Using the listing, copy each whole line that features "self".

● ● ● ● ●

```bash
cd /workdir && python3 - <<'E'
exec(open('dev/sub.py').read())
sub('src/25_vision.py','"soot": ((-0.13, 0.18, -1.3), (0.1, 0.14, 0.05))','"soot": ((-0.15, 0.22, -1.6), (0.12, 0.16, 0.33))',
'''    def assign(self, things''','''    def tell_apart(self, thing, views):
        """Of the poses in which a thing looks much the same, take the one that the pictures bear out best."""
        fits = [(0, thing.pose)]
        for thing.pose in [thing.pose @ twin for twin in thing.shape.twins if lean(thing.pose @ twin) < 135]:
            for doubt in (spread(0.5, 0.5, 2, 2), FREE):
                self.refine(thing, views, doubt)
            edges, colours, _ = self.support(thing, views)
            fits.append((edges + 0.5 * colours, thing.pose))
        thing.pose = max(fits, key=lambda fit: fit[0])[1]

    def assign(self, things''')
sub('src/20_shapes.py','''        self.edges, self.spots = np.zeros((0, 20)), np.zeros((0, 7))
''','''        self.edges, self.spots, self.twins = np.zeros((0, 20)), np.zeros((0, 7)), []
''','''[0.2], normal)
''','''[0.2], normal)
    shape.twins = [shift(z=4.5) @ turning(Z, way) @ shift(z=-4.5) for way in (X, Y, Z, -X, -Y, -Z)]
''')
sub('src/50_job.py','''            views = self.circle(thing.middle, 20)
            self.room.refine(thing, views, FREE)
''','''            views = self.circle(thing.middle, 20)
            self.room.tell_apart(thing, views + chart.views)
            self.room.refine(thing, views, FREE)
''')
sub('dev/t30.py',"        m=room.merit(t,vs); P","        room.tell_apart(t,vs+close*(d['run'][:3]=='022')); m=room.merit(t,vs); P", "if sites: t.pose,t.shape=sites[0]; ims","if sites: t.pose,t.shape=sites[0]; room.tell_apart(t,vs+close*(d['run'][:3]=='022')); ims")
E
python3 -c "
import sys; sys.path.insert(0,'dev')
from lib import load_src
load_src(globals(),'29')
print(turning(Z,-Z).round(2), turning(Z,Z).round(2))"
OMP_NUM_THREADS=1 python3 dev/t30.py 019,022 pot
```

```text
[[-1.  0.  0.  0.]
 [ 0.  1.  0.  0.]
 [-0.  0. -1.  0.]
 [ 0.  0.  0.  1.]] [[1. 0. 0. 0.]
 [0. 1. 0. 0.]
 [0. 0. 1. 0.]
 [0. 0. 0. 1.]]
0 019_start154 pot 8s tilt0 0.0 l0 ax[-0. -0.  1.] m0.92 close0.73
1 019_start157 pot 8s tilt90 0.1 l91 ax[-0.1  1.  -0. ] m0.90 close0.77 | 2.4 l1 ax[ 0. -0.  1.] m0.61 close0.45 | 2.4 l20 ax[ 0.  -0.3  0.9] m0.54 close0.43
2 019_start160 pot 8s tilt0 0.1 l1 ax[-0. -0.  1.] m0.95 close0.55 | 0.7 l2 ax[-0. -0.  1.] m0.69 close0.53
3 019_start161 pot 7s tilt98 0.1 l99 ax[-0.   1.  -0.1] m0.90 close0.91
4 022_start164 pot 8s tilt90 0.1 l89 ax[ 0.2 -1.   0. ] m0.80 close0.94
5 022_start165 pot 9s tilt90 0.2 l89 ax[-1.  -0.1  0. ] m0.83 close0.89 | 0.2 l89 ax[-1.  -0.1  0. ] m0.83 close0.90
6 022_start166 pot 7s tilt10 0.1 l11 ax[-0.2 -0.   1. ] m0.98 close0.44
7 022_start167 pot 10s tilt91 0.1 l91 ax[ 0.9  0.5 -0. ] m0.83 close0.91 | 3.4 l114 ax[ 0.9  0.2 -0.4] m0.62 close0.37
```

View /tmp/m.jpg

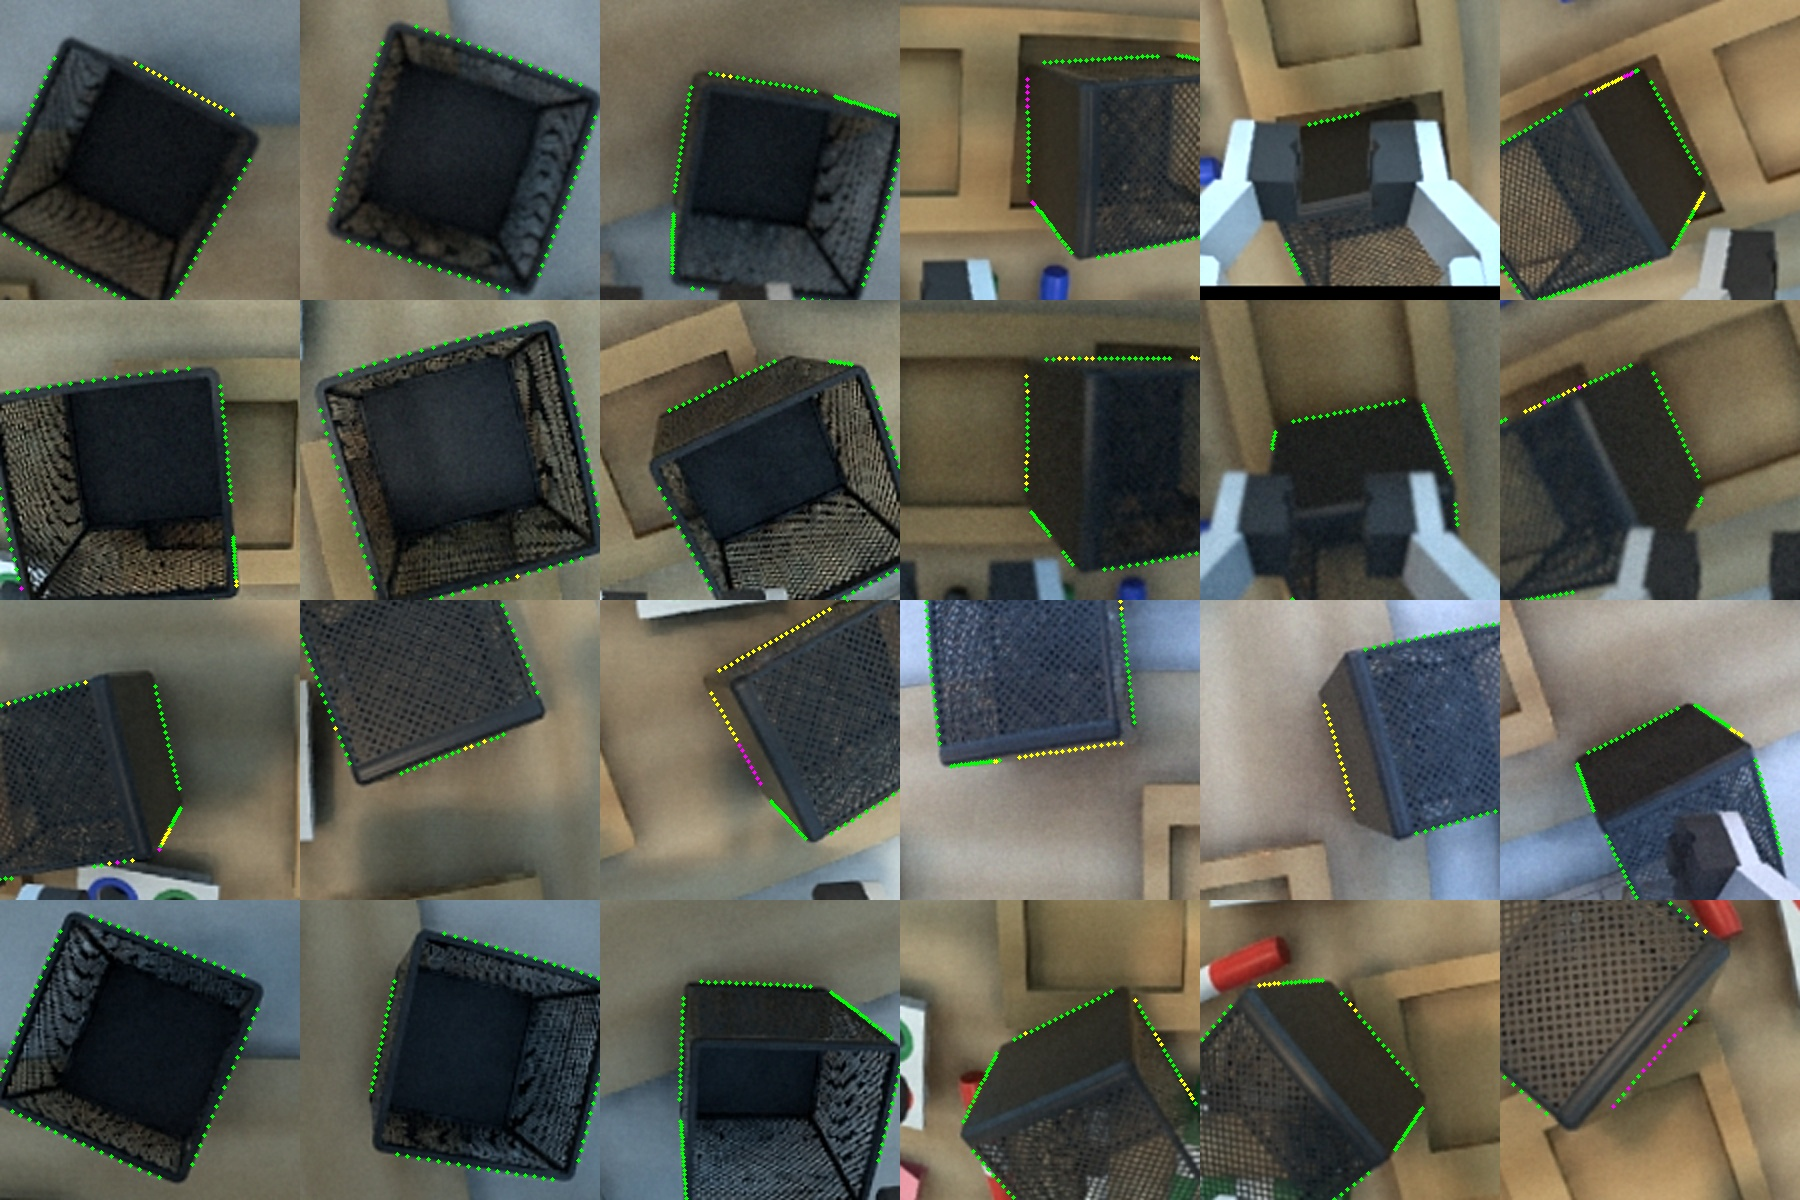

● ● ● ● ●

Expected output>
'''    def assign(self, things''','''    def tell_apart(self, thing, views):
                self.refine(thing, views, doubt)
            edges, colours, _ = self.support(thing, views)
    def assign(self, things''')
sub('src/20_shapes.py','''        self.edges, self.spots = np.zeros((0, 20)), np.zeros((0, 7))
''','''        self.edges, self.spots, self.twins = np.zeros((0, 20)), np.zeros((0, 7)), []
sub('src/50_job.py','''            views = self.circle(thing.middle, 20)
            self.room.refine(thing, views, FREE)
''','''            views = self.circle(thing.middle, 20)
            self.room.tell_apart(thing, views + chart.views)
            self.room.refine(thing, views, FREE)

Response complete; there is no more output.